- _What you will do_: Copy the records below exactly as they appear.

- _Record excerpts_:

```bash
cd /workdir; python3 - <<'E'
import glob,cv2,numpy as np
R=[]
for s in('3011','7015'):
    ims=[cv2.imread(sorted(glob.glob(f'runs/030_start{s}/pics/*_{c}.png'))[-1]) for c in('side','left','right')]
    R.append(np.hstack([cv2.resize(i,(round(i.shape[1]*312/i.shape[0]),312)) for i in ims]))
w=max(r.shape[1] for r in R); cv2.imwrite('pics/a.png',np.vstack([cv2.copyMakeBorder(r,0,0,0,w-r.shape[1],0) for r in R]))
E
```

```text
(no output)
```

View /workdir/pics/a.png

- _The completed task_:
```bash
cd /workdir; python3 - <<'E'
import glob,cv2,numpy as np
R=[]
for s in('3011','7015'):
    ims=[cv2.imread(sorted(glob.glob(f'runs/030_start{s}/pics/*_{c}.png'))[-1]) for c in('side','left','right')]
    R.append(np.hstack([cv2.resize(i,(round(i.shape[1]*312/i.shape[0]),312)) for i in ims]))
w=max(r.shape[1] for r in R); cv2.imwrite('pics/a.png',np.vstack([cv2.copyMakeBorder(r,0,0,0,w-r.shape[1],0) for r in R]))
E
```

```text
(no output)
```

View /workdir/pics/a.png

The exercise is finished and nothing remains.